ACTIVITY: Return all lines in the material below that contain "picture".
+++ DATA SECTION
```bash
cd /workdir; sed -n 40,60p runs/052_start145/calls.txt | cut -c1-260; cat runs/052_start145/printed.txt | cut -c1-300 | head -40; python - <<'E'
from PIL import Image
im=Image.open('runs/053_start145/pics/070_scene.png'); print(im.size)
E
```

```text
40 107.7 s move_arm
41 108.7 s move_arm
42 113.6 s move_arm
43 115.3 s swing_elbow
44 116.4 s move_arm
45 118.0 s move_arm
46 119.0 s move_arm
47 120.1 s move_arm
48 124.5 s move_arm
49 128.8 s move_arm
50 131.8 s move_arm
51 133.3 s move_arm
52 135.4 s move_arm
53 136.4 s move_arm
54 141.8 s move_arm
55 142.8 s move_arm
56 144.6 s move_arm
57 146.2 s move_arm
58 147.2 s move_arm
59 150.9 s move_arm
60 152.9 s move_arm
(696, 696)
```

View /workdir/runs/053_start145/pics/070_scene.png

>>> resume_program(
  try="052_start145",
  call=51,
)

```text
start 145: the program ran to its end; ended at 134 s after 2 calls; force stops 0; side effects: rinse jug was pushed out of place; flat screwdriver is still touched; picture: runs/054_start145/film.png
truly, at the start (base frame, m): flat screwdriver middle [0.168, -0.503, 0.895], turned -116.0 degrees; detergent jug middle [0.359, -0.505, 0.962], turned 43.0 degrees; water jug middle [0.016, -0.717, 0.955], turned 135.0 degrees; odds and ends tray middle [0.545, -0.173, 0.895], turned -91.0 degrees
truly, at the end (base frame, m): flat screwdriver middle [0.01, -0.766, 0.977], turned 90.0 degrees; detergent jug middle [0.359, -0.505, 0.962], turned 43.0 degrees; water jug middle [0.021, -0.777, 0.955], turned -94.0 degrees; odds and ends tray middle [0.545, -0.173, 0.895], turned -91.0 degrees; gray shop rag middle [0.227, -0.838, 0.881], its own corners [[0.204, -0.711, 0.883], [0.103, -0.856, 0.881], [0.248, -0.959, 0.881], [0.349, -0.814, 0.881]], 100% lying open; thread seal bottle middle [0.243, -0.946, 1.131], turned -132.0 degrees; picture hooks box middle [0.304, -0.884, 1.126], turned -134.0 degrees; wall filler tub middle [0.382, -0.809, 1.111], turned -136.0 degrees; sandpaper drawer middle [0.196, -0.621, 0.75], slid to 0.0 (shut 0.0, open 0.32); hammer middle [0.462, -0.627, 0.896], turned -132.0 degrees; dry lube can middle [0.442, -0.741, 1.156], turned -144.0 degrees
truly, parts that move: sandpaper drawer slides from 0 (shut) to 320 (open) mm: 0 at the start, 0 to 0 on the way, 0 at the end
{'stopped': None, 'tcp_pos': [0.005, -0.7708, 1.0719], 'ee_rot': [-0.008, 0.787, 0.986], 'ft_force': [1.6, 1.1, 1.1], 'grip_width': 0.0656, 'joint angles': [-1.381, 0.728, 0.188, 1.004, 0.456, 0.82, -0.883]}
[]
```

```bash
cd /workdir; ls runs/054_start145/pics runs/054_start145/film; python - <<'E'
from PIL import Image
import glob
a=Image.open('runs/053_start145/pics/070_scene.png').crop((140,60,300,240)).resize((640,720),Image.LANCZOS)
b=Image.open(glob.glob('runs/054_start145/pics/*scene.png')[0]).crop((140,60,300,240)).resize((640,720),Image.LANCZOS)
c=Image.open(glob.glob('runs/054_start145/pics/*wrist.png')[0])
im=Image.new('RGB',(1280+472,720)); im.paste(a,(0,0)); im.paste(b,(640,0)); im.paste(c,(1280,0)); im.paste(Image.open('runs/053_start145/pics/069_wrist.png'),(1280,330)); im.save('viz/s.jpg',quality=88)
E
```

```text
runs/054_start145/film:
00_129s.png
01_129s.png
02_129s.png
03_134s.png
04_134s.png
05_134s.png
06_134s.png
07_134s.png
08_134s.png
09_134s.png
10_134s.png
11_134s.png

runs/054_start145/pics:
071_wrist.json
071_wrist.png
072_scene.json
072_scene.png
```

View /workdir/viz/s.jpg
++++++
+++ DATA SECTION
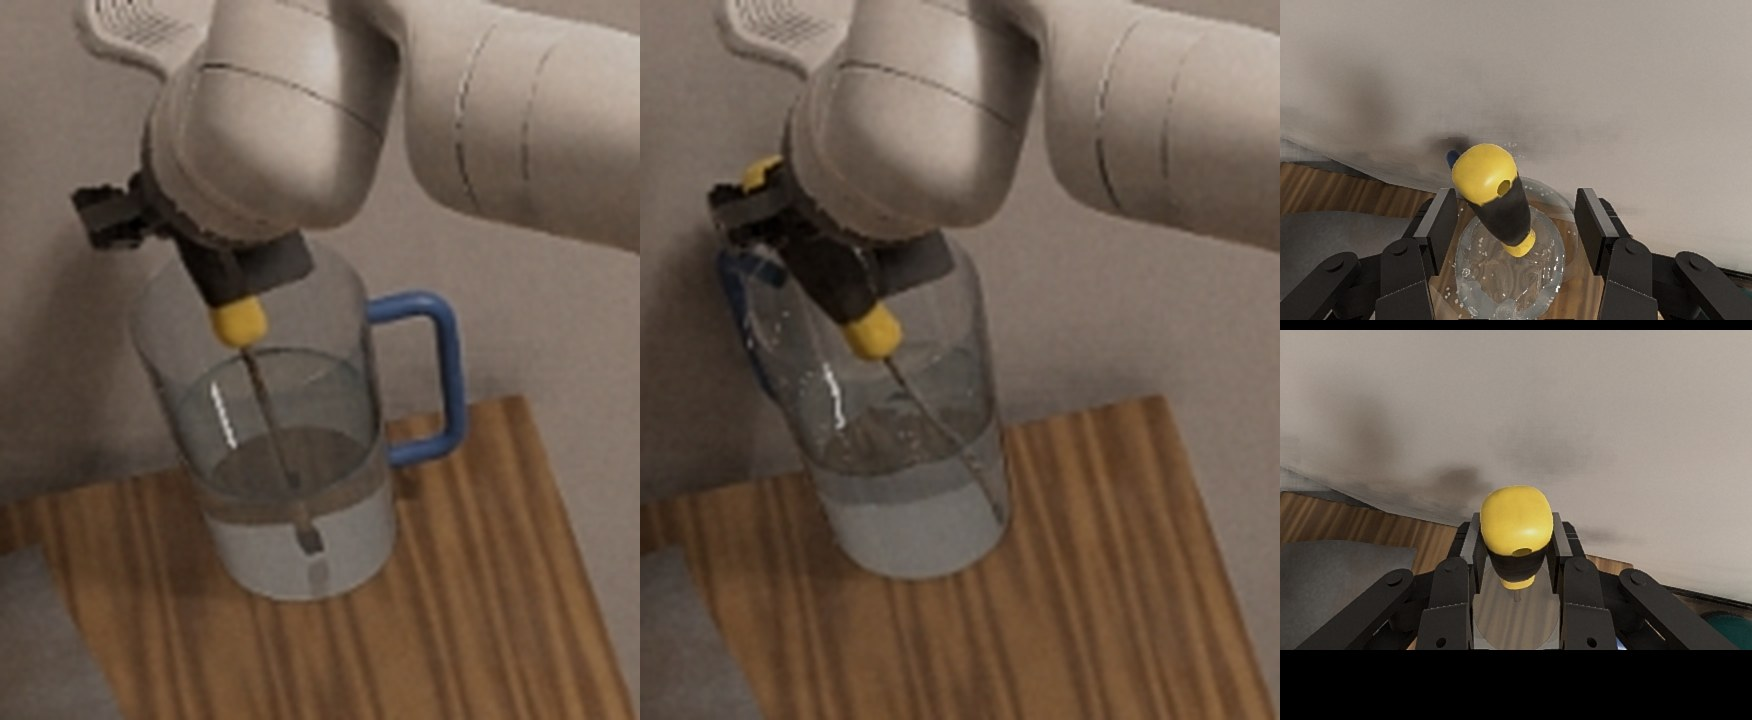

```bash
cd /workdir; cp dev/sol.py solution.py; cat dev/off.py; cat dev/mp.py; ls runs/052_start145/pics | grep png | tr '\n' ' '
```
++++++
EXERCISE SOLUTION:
start 145: the program ran to its end; ended at 134 s after 2 calls; force stops 0; side effects: rinse jug was pushed out of place; flat screwdriver is still touched; picture: runs/054_start145/film.png
truly, at the end (base frame, m): flat screwdriver middle [0.01, -0.766, 0.977], turned 90.0 degrees; detergent jug middle [0.359, -0.505, 0.962], turned 43.0 degrees; water jug middle [0.021, -0.777, 0.955], turned -94.0 degrees; odds and ends tray middle [0.545, -0.173, 0.895], turned -91.0 degrees; gray shop rag middle [0.227, -0.838, 0.881], its own corners [[0.204, -0.711, 0.883], [0.103, -0.856, 0.881], [0.248, -0.959, 0.881], [0.349, -0.814, 0.881]], 100% lying open; thread seal bottle middle [0.243, -0.946, 1.131], turned -132.0 degrees; picture hooks box middle [0.304, -0.884, 1.126], turned -134.0 degrees; wall filler tub middle [0.382, -0.809, 1.111], turned -136.0 degrees; sandpaper drawer middle [0.196, -0.621, 0.75], slid to 0.0 (shut 0.0, open 0.32); hammer middle [0.462, -0.627, 0.896], turned -132.0 degrees; dry lube can middle [0.442, -0.741, 1.156], turned -144.0 degrees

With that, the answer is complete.